Quant au reste, dispersé ou non et selon l’adage : “Rien ne se perd, rien ne

se crée, tout se transforme”, je vous laisse imaginer où il peut bien finir ou

atterrir.

Une étude a montré qu’un verre d’eau possède une chance sur deux de

contenir une molécule d’eau ayant appartenu à Jeanne d’Arc, le 30 mai

1431 ! Et ce, même si le verre est extrait de n’importe quelle partie du globe !

Le premier qui dit : “on est bien peu de chose” aura bien raison.

Je récapitule sur ce qui m’amena à penser que la mort n’existe pas.

1 - j’imaginais une transformation, une transition plutôt qu’une fin.

2 - les notions de chimie apprises à l’école aidaient à prendre un peu de

hauteur, à appréhender différemment.

Et si donc la mort n’existe pas, de quoi aurions-nous peur ?

Des religions cherchent non seulement à nous coller les chocottes, mais de

plus, elles nous engagent à posséder peu puisque nous serons dédommagés

au centuple dans un éventuel au-delà.

Point de vue marketing c’est top, ça et le réseau social ancestral de

remontée des infos, j’ai nommé la confession.


Je ne connais pas les religions ni leurs équivalents comme le Bouddhisme

ou autre, mais je pressens que voir la mort sous le prisme de ce que l’on sait

grâce à la science permet de “réunir” tous ces dogmes.

Le Bouddhisme et ses réincarnations successives ? Une molécule d’eau ou

un ou deux atomes de carbone de mon défunt voisin vont bien finir par se

retrouver, disons, dans la brindille d’un arbre ou dans un canard, ou

n’importe quoi, selon les vents, les marrées.

Ceux qui pensent que nos ancêtres sont parmi nous, bienvenue au club ! Ils

y sont, tout autour.

Ces 90 milliards de formes humaines nous ayant précédés, on marche

dessus, au sens premier du terme.

Aussi, se considérer unique, avoir la mémoire de soi comme une continuité

depuis notre naissance : pipeau.

Si j’en crois la science, notre corps entier serait renouvelé tous les 7 ans au

niveau des molécules. J’en suis donc à plus de 9 fois. Et tout en ayant

l’impression d’être toujours la même personne.

Et un corps humain (restez assis !) c’est 37’000 milliards de cellules.

Le koan “Quel était votre visage avant la naissance de vos parents” revêt un

certain sens une fois passée l’apparente impossibilité de la chose.

“Nous sommes tous frères” ? Évidemment, comment peut-il en être

autrement ?

Récemment, j’ai eu une vision fulgurante et surprenante en regardant la vie,

la ville, les gens dans la rue.

Tout était sable, de couleur jaune-ocre et chaud, avec un peu de couleur en

dégradé, du sable en l’air tenu comme par magie, prêt à retomber au sol.

Une fausse impression de cohésion de ces grains de sable.
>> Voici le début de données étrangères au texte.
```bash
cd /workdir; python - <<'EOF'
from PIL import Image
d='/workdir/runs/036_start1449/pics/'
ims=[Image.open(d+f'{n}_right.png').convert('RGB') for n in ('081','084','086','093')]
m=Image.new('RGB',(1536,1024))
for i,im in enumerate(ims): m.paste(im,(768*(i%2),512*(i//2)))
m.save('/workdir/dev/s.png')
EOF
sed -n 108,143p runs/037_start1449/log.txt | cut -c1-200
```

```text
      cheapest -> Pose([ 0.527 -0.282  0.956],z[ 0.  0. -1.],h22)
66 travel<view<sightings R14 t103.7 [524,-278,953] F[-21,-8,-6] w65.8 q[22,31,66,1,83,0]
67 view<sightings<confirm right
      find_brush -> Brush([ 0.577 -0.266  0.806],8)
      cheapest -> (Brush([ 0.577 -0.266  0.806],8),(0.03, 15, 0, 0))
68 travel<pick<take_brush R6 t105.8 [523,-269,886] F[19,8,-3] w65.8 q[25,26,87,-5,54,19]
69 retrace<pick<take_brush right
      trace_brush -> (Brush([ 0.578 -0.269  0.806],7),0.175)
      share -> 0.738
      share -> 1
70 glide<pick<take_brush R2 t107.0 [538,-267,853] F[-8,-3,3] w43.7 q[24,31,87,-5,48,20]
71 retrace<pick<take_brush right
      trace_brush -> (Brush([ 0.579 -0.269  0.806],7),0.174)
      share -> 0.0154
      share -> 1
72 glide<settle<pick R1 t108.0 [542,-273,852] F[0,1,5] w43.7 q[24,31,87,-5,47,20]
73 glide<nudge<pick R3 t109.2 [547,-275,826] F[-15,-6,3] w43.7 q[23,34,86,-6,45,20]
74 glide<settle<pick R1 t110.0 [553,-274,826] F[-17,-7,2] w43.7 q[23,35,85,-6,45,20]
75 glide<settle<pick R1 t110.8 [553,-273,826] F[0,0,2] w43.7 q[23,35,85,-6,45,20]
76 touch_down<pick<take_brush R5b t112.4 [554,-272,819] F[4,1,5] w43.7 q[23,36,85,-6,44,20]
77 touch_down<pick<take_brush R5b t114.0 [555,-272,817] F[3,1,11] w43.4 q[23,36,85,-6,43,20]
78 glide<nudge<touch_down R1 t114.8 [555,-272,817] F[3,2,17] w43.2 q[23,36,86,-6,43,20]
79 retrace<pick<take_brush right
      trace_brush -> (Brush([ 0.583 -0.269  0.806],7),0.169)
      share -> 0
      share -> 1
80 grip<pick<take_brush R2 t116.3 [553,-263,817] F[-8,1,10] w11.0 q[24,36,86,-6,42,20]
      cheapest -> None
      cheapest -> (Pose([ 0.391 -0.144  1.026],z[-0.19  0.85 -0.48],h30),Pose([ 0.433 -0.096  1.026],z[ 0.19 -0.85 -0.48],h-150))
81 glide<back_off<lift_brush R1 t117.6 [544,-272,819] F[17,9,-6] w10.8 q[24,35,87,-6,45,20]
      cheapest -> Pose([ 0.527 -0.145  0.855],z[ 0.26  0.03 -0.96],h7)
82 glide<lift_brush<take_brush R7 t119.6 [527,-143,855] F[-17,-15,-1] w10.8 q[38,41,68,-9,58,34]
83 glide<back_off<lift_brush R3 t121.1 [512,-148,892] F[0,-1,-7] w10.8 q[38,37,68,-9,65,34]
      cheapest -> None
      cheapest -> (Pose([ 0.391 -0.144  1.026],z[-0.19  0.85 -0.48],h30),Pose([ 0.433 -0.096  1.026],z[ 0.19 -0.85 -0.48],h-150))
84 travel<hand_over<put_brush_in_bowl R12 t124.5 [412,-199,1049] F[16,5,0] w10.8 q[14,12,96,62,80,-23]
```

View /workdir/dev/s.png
Finalement pas

faux comme vision puisque les pièces du puzzle qui nous compose sont des

éléments simples, les mêmes qui se promènent dans l’Univers.

“Tu es poussière et tu retourneras poussière”. Quand bien même Hubert

Reeves précise “oui, mais poussière d’étoiles”, la vision était juste...

En récapitulant, je me rends compte qu’on est né en même temps que

l’Univers, que nos prédécesseurs sont encore là et par conséquent, ce qui

composera nos enfants, nos descendants est déjà là.


Ça peut sembler vouloir être une théorie “unificatrice et réductrice”, mais je

trouve cette vision rassurante, touchante même.

Tout est là, tout le monde est là, sans vouloir faire de l’écologie, le grand

recyclage est sous nos yeux.

Par contre il y a deux ombres au tableau, et non des moindres. Des énigmes

non résolues encore. Qu’est ce qui fait que deux objets, exemple deux

cailloux placés n’importe où dans l’Univers, finiront pas se tamponner ?

Et aussi, d’où vient ce que la vie, dans son immense diversité actuelle est

apparue dans ce fatras d’atomes, de molécules ?

Là, mystère et boule de gomme. Et l’âme, où la caser dans le cas présent ?

Je n’ai pas d’idée, mais admettons qu’elle pèse bien ses 21 g, elle est

apparue à l’aube de nos 90 milliards de parents ?

Mais avec ce qui précède, j’ai déjà nettement moins peur de mourir, ou

plutôt de restituer mes ou les 37’000 milliards de molécules qu’on m’a

prêtées pour écrire ces 6’474 caractères.